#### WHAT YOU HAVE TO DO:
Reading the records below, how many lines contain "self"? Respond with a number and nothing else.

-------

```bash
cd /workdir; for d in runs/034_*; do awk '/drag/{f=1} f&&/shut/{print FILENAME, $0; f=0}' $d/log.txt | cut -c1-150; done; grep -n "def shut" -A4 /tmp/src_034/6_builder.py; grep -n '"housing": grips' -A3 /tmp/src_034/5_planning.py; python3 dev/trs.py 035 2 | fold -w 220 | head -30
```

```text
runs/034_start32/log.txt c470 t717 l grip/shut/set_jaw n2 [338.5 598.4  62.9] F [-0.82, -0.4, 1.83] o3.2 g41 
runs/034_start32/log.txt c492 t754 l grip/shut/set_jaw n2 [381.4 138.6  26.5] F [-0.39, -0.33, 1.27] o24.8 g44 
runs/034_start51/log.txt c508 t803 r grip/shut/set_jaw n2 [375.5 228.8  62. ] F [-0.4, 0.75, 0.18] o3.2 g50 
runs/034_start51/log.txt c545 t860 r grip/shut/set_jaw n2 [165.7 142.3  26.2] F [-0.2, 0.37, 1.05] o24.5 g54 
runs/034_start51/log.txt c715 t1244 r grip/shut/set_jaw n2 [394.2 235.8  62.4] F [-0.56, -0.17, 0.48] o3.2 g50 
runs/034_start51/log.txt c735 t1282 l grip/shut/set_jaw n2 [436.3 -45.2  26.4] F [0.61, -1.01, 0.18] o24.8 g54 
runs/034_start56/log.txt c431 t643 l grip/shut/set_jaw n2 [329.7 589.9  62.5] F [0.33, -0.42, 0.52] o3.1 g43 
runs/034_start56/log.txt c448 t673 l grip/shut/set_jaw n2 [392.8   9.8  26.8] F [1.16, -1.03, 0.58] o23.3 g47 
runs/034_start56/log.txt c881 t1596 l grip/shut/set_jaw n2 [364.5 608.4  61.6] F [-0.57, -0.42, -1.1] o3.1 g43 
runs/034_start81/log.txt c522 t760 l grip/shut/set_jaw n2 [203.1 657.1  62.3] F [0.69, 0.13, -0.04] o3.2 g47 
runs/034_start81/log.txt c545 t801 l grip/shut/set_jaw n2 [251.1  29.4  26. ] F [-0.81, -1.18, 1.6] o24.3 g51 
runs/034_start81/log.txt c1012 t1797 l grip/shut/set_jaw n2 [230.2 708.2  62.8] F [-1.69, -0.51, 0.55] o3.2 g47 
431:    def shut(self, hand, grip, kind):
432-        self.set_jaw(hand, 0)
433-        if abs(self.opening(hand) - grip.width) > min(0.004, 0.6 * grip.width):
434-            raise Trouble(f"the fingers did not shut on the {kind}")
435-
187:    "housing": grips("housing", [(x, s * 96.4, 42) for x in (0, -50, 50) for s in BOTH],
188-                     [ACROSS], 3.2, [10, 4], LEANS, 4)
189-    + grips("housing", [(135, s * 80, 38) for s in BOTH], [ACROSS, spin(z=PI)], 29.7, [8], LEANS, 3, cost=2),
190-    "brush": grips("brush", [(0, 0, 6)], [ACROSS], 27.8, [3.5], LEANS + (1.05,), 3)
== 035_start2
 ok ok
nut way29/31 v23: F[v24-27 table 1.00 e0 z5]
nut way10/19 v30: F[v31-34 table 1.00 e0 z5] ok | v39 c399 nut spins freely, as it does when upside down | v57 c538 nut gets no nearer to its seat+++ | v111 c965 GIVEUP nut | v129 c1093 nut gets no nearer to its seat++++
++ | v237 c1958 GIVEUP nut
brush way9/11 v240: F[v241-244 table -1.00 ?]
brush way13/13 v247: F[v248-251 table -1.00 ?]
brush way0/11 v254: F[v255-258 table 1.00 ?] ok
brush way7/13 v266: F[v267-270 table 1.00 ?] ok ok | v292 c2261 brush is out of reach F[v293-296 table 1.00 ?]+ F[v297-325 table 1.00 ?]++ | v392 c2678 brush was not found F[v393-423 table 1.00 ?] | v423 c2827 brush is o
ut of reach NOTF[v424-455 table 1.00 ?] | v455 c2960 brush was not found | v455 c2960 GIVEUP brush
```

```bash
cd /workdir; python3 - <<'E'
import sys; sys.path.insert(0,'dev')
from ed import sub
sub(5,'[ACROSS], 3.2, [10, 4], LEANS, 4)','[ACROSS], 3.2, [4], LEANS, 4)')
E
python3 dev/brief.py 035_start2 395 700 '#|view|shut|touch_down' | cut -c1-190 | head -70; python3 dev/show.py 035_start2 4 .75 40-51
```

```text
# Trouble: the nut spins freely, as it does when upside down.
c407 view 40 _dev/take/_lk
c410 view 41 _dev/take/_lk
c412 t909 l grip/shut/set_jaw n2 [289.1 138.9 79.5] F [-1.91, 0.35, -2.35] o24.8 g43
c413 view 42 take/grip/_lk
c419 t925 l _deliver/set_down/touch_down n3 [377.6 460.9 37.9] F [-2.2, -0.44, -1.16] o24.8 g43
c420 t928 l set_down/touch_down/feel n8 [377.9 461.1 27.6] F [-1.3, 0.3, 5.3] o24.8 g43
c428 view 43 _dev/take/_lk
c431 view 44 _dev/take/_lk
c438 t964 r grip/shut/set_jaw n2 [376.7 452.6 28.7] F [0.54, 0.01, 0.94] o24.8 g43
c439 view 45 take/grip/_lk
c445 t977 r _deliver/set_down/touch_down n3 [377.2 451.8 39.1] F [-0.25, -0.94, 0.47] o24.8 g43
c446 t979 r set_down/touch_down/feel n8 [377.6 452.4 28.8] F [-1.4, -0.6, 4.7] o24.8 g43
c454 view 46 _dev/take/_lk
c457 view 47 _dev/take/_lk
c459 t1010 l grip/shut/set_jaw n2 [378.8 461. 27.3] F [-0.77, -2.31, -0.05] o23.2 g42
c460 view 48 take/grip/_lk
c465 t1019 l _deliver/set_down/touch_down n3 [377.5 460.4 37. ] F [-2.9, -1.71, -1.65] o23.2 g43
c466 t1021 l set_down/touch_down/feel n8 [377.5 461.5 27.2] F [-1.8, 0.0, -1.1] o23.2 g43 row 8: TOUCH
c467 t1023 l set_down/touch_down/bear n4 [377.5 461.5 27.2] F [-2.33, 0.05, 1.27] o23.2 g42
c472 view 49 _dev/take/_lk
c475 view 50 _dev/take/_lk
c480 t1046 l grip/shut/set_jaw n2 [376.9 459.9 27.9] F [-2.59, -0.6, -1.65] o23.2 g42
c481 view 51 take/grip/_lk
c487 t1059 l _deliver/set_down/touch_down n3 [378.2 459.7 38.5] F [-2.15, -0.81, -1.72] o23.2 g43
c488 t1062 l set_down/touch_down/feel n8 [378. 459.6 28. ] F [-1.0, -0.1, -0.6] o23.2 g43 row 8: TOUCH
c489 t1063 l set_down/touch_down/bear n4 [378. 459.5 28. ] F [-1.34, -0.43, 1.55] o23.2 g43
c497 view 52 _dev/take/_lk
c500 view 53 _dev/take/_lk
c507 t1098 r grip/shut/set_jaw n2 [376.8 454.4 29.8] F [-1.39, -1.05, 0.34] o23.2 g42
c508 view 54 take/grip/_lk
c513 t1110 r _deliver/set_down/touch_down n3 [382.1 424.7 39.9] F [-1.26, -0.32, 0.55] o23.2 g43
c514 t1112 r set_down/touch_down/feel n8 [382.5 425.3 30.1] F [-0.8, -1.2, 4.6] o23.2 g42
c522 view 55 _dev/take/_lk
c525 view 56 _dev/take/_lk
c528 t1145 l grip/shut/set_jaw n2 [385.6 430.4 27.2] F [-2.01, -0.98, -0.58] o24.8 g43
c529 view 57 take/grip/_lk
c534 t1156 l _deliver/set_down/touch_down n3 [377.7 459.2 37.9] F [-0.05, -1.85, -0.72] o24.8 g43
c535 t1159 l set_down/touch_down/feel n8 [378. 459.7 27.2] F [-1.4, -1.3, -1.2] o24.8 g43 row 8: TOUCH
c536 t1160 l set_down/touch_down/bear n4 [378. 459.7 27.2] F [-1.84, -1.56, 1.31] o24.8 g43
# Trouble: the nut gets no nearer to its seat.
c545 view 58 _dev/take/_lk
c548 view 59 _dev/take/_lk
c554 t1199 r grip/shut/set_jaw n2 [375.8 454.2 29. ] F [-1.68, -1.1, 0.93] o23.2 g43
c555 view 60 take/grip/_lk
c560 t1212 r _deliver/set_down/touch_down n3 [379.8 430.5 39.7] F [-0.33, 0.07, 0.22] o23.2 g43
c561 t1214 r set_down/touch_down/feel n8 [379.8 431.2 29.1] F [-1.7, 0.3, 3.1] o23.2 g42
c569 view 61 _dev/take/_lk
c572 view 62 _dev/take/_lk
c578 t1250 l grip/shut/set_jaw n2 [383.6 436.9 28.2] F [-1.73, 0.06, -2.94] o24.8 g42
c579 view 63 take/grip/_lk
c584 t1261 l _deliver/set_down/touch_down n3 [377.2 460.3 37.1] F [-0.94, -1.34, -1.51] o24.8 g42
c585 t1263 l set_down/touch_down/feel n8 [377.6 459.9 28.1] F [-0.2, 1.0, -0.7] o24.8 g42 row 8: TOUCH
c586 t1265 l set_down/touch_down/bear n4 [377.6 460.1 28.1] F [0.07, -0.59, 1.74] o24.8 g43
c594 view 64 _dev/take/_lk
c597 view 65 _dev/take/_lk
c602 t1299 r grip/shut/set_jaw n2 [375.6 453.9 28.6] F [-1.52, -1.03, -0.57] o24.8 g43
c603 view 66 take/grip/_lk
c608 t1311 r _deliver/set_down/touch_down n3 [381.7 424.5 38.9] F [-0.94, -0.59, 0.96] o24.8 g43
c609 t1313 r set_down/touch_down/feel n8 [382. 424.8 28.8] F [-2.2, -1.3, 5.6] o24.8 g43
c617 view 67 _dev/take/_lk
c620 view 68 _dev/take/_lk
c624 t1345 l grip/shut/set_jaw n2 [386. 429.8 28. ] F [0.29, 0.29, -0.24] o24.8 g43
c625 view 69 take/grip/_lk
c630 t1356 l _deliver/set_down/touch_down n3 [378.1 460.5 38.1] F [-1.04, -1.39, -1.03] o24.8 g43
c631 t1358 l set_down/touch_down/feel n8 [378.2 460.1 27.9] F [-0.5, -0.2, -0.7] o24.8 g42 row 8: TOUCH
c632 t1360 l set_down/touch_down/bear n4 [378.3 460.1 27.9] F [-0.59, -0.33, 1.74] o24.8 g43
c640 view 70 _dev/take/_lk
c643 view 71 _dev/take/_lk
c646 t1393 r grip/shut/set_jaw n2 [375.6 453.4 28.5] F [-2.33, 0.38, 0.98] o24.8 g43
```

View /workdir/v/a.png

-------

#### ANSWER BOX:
3